Abstract 14123: Activated Macrophages Release Delta-like 4: A Potential New Biomarker of Cardiometabolic Disorders
Background: We previously demonstrated that the Notch ligand Delta-like 4 (Dll4), a transmembrane protein, promotes macrophage activation and cardiometabolic disorders. ADAM17, a potent transmembrane protease, cleaves transmembrane proteins to release the soluble forms. We recently found that activated macrophages release the extracellular domain of Dll4. The present study has explored the underlying release mechanisms and tested hypothesis that blood Dll4 levels associate with atherosclerotic plaque burden.
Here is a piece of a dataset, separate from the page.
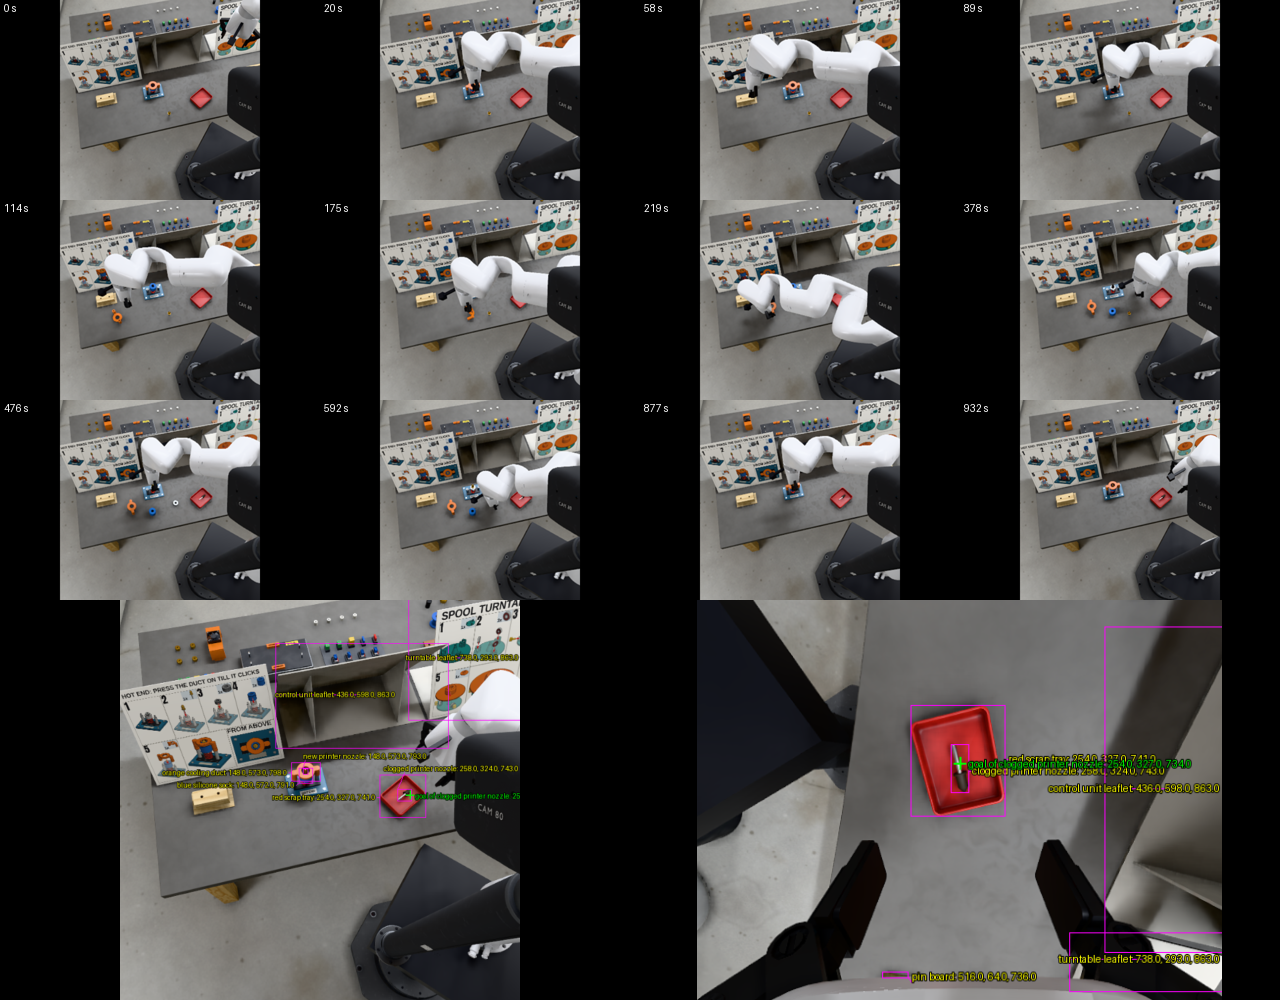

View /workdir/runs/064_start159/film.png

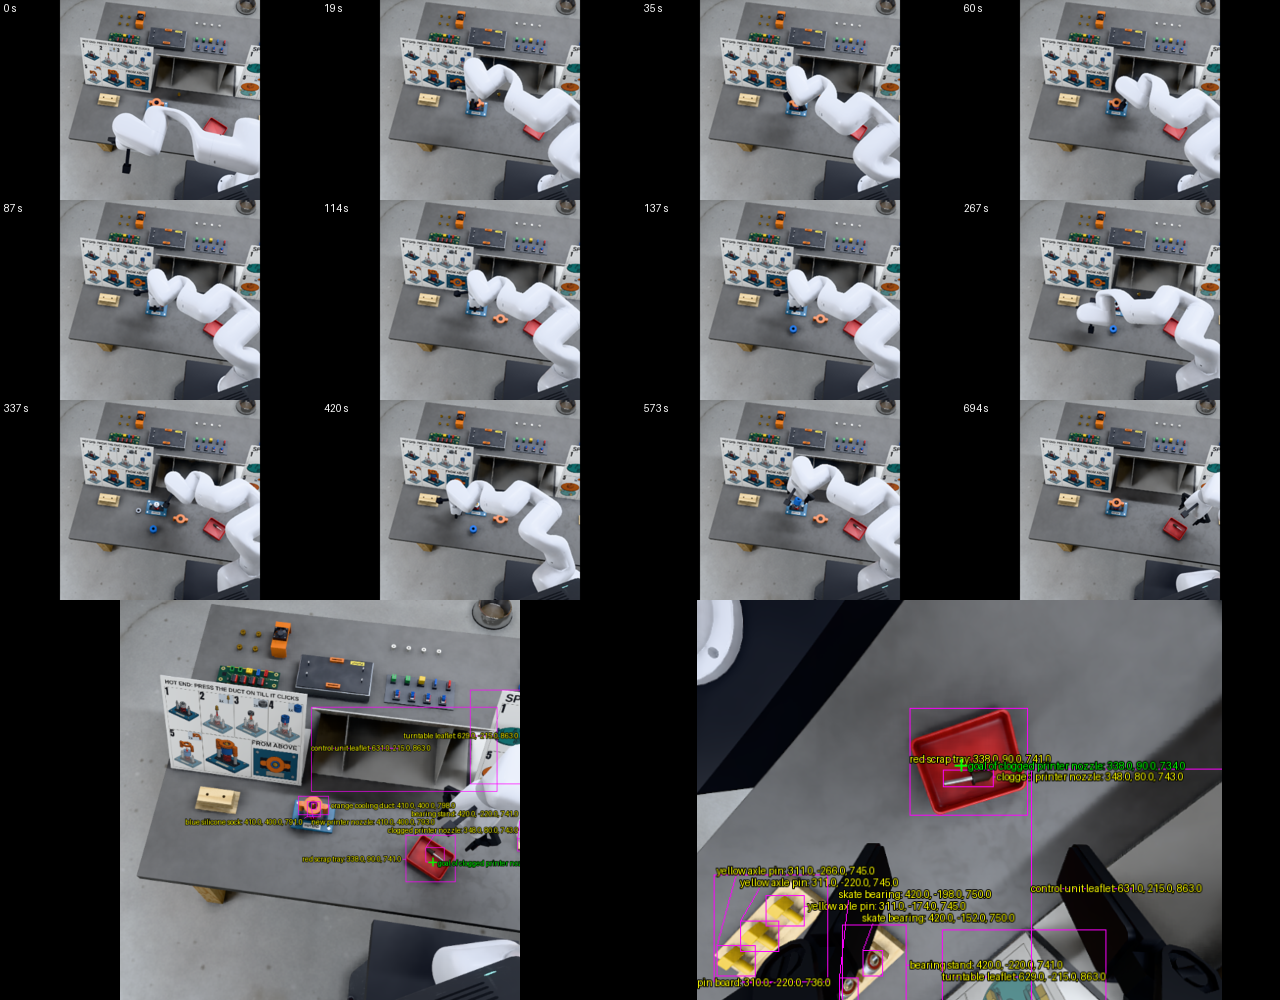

Method and Results: LPS significantly increased Dll4 in the supernatant of cultured mouse peritoneal macrophages in time- and dose-dependent manners. Inhibition of ADAM17 by siRNA-mediated silencing inhibited LPS-induced Dll4 release, while silencing of ADAM10, another ADAM protease implicated in Notch signaling, had no significant effect on soluble Dll4 release. LPS increased the number of microparticles and ultracentrifugation to remove microparticles reduced Dll4 levels in culture supernatant. In the microparticle pellet, full-length Dll4 was detected by Western blotting. These findings indicate that macrophages may release Dll4 as a soluble form mediated by ADAM17 and in microparticles. Further, Dll4 was detected in plasma by ELISA. Plasma Dll4 levels were lower in ADAM17-deficient mice compared to wild-type mice (10.8±6.7 vs. 17.9±6.3 ng/mL, n=11, p < 0.05). In hyperlipidemic LDL receptor deficient (Ldlr-/-) mice, plasma Dll4 levels were higher than normolipidemic wild-type mice (Figure A, N=10-14) and positively associated with plasma triglyceride and cholesterol levels. In addition, plasma Dll4 levels correlated with lipid content in the aorta of Ldlr-/- mice (oil red O stain, Figure B, r=0.47, p<0.05).
Conclusion: These results indicate that macrophages can release Dll4 via ADAM17-mediated shedding and through microparticle release. Plasma Dll4 concentrations may serve as a novel biomarker of cardiometabolic disorders.
- © 2013 by American Heart Association, Inc.